Andreas Scheuer (CSU), Bundesminister für Verkehr und digitale Infrastruktur. © Kay Nietfeld/dpa

10.33 Uhr: UN-Klimagipfel: Entwurf für Abschlusserklärung fordert Kohleausstieg

Ein neuer Entwurf der Abschlusserklärung für die Weltklimakonferenz ruft die etwa 200 Staaten dazu auf, den Ausstieg aus der Kohle zu beschleunigen und auch Subventionen für Kohle, Gas und Öl zu streichen. Weiter heißt es in dem am frühen Mittwochmorgen veröffentlichten Dokument, dass der Ausstoß klimaschädlicher Treibhausgase schnell, stark und nachhaltig gedrosselt werden muss, und zwar um 45 Prozent bis 2030 und auf netto Null bis zur Mitte des Jahrhunderts. Anders lasse sich die Erderwärmung nicht wie angestrebt auf 1,5 Grad im Vergleich zur vorindustriellen Zeit begrenzen. Die Staaten werden daher aufgefordert, bis Ende 2022 ihre bei den UN eingereichten nationalen Pläne zum Klimaschutz für die Zeit bis 2030 "zu überprüfen und zu stärken".

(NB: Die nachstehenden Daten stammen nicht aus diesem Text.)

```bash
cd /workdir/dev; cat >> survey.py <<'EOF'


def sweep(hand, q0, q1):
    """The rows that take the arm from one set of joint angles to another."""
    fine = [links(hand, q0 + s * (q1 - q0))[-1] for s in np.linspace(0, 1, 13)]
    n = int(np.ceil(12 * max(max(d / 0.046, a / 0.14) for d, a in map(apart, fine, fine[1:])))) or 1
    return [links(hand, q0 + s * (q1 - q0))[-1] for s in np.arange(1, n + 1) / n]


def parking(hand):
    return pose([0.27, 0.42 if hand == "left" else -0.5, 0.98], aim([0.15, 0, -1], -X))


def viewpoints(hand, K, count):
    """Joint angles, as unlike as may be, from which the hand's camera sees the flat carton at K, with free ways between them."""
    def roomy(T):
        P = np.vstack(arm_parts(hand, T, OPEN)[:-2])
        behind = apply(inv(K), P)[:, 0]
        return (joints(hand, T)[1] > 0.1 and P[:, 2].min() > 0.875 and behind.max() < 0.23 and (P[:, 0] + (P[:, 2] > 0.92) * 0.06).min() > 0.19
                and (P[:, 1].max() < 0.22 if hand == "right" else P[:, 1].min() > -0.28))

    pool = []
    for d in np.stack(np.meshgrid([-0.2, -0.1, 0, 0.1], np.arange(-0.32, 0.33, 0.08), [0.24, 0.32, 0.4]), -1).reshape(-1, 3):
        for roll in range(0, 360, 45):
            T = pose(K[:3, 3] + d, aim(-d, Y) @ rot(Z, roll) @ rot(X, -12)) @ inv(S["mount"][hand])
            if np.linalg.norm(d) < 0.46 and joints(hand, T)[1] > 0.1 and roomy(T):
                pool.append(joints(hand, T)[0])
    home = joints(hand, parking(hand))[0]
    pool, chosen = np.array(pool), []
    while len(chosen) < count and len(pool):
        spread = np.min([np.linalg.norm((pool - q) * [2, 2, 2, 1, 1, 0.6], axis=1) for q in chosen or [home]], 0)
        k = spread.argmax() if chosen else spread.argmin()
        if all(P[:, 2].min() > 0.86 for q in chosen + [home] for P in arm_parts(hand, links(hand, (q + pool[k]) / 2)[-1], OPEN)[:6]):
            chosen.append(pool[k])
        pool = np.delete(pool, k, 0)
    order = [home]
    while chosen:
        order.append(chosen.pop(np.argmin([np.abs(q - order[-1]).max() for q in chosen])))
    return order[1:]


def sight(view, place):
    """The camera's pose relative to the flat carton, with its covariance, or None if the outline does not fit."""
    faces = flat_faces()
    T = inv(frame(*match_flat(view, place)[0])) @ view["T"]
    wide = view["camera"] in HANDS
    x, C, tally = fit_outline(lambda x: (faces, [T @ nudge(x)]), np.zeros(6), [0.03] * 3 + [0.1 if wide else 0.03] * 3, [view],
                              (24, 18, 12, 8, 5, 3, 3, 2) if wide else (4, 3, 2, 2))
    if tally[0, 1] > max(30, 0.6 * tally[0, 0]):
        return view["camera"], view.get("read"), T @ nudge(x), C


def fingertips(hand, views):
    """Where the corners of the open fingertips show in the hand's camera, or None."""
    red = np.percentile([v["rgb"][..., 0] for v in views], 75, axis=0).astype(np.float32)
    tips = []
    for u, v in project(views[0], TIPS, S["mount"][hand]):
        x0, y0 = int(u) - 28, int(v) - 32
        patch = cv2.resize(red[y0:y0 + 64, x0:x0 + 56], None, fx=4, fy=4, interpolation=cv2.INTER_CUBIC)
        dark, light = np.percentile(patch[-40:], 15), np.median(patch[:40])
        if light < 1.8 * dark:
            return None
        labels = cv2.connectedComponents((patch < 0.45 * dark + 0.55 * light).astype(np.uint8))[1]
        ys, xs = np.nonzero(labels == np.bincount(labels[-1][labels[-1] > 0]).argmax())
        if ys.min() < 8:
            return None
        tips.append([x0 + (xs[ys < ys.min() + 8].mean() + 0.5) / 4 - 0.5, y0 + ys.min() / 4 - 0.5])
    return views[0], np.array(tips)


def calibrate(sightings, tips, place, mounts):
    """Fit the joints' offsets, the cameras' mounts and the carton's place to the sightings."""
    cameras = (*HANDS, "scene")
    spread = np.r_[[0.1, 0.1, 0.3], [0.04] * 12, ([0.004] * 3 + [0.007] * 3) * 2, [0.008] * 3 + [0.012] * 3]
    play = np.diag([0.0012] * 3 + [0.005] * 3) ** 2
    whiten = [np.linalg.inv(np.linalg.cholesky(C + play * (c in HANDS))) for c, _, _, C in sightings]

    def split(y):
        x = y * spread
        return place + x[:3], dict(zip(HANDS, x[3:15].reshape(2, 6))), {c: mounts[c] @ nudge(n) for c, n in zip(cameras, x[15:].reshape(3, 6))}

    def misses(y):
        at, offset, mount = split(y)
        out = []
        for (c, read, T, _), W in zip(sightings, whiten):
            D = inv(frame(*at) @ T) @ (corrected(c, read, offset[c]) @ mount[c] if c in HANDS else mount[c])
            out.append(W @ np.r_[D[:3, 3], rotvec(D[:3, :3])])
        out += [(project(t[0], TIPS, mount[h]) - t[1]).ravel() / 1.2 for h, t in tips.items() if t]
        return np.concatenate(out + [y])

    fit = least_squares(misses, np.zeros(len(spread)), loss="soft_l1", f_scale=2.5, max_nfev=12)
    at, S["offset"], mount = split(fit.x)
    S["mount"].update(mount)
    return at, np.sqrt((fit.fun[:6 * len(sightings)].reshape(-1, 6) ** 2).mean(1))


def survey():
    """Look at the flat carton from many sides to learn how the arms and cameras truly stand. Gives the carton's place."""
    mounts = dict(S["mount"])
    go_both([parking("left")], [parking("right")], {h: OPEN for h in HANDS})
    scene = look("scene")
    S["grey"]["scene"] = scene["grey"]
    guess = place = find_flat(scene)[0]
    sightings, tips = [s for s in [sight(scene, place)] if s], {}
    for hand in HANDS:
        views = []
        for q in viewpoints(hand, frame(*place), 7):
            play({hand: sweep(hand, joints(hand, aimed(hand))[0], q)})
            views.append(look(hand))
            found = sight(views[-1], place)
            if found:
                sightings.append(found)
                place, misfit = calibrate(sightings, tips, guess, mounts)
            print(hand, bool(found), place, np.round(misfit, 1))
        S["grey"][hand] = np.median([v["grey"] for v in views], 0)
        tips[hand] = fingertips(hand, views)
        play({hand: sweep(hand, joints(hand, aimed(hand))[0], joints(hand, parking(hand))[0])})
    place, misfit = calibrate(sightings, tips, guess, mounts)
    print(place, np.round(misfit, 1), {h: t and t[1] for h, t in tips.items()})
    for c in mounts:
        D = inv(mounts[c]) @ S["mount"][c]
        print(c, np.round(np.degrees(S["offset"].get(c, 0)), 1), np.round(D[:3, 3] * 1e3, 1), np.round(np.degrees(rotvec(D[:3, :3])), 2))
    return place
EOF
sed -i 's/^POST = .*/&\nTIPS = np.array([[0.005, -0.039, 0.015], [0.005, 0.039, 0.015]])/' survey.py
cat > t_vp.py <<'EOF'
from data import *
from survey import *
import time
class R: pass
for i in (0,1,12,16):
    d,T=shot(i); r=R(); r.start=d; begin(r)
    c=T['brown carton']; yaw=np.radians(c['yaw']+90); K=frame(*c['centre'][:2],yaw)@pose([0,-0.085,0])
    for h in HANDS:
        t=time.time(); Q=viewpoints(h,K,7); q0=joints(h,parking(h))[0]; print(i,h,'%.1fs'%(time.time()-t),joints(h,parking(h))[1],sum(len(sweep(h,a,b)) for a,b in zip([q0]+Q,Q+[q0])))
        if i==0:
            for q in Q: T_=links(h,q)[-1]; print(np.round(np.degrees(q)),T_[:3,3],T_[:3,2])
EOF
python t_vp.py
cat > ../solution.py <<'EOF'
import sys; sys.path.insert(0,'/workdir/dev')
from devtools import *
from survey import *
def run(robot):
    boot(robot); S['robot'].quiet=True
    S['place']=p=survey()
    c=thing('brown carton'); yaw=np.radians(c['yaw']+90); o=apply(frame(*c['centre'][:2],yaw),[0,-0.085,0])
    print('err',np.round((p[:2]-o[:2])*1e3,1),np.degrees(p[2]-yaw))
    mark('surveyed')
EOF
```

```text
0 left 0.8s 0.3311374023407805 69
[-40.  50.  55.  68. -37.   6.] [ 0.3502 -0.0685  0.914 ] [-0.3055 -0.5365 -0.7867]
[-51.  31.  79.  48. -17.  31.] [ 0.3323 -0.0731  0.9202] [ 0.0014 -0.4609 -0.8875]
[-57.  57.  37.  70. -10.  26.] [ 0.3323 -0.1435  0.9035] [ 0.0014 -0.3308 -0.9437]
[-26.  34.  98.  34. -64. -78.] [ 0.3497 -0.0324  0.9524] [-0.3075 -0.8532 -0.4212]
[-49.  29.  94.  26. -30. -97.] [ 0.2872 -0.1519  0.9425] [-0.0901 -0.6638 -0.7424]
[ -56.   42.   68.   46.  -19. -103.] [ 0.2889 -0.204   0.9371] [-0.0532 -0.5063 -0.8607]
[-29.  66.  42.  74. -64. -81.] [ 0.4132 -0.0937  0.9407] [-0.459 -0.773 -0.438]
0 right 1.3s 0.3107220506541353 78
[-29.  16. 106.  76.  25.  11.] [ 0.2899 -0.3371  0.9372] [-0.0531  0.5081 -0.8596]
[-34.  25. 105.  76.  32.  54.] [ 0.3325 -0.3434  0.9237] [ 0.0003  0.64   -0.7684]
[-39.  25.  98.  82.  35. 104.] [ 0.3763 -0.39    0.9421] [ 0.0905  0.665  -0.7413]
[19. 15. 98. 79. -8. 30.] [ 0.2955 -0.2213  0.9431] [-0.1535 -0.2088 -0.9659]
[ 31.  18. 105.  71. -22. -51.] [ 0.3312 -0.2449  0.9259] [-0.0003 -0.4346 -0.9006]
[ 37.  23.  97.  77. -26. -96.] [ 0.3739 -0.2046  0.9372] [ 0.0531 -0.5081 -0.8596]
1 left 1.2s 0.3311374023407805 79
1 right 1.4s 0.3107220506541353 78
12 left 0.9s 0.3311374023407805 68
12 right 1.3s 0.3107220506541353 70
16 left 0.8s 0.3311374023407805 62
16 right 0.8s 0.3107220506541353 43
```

Weiter heißt es, man sei "alarmiert und besorgt", dass menschliche Aktivitäten schon jetzt den Planeten um etwa 1,1 Grad aufgeheizt hätten und die Folgen schon in jeder Region spürbar seien. Betont wird die Dringlichkeit, noch in dieser "kritischen Dekade" schneller und ehrgeiziger beim Klimaschutz voranzukommen, aber auch bei der Anpassung an Klimaschäden und der Finanzierung von Klimahilfen. In diesem Zusammenhang sei es "sehr besorgniserregend", dass die derzeitigen Hilfen zur Anpassung an die Erderwärmung für arme Länder unzureichend seien. Die Industriestaaten werden in dem Dokument aufgefordert, ihre Gelder für die Klimaanpassung "mindestens zu verdoppeln".

Greenpeace-Chefin Jennifer Morgan reagierte mit scharfer Kritik auf den Entwurf. Dies sei kein Plan zur Lösung der Klimakrise.